PA28γ regulates mitochondrial OXPHOS and cellular biological behavior via C1QBP.

(A, B) Western blot analysis of PA28γ-overexpressing and control UM1 and 4MOSC2 cells. (C) Western blot analysis of PA28γ-overexpressing OSCC cells transfected with siNC or siC1QBP. (D) OCRs of C1QBP-silenced and control PA28γ-overexpressing UM1 and 4MOSC2 cells (the data are presented as the means ± SDs of 3 independent experiments). (E-H) Cell migration, invasion and proliferation in control, C1QBP-silenced, PA28γ-overexpressing and PA28γ-overexpressing + C1QBP-silenced UM1 cells (the data are presented as the means ± SDs of 3 independent experiments; *P<0.05, **P<0.01, ***P<0.001, ****P<0.0001).

The correlation between PA28γ and C1QBP in the carcinogenesis and development of OSCC.

(A) Representative IHC staining of PA28γ and C1QBP in normal (n=8), OPMD (n=13) and OSCC (n=45) samples. (B) Comparison of the immunoreactive scores (IRSs) of C1QBP between the normal, OPMD and OSCC groups (the data are presented as the means ± SDs; *P<0.05, **P<0.01, ****P<0.0001). (C) Spearman correlation analysis was used to test the correlation between PA28γ and C1QBP in normal, OPMD and OSCC tissues (P<0.0001, r=0.8227). (D) Representative IHC staining of PA28γ and C1QBP in nonmetastatic (n=27) and metastatic (n=18) OSCC patients. (E) Comparison of the IRSs of C1QBP in the nonmetastatic and metastatic OSCC groups (the data are presented as the means ± SDs; *P<0.05). (F) Spearman correlation analysis was used to test the correlation between PA28γ and C1QBP in OSCC tissues (P<0.0001, r=0.6977). (G) Kaplan–Meier analysis of the protein expression of C1QBP in our multicenter OSCC clinical cohort (n=295, P=0.0480). (H) Kaplan–Meier analysis of both low or high protein expression of C1QBP and PA28γ in our multicenter OSCC clinical cohort (n=295, P=0.0100). (I) Kaplan–Meier analysis of the protein expression of C1QBP in TCGA HNSC database (n=259, P=0.025). (J) Kaplan–Meier analysis of both low or high protein expression of C1QBP and PA28γ in TCGA HNSC database (n=259, P=0.033).

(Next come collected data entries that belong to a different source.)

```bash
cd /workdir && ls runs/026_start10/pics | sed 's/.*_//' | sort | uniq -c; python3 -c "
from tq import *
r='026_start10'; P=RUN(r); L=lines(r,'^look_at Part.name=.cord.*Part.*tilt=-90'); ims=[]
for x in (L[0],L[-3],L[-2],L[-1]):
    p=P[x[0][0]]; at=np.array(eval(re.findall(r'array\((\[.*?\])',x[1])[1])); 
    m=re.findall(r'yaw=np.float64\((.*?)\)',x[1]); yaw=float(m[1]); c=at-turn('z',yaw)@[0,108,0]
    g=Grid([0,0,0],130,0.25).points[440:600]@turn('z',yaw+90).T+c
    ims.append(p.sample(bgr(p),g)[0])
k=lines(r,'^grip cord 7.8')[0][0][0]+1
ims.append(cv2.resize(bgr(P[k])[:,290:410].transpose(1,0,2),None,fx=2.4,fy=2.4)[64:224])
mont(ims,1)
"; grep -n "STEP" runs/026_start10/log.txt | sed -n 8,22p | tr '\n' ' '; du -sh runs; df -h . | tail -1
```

Molecular mechanism through which PA28γ interacts with C1QBP in the malignant progression of tumor.

PA28γ can interacts with and stabilize C1QBP, which can activate the expression and function of OPA1, MNF1, MFN2 and mitochondrial respiratory chain complex proteins, resulting in enhanced mitochondrial OXPHOS, mitochondrial fusion and malignant tumor progression.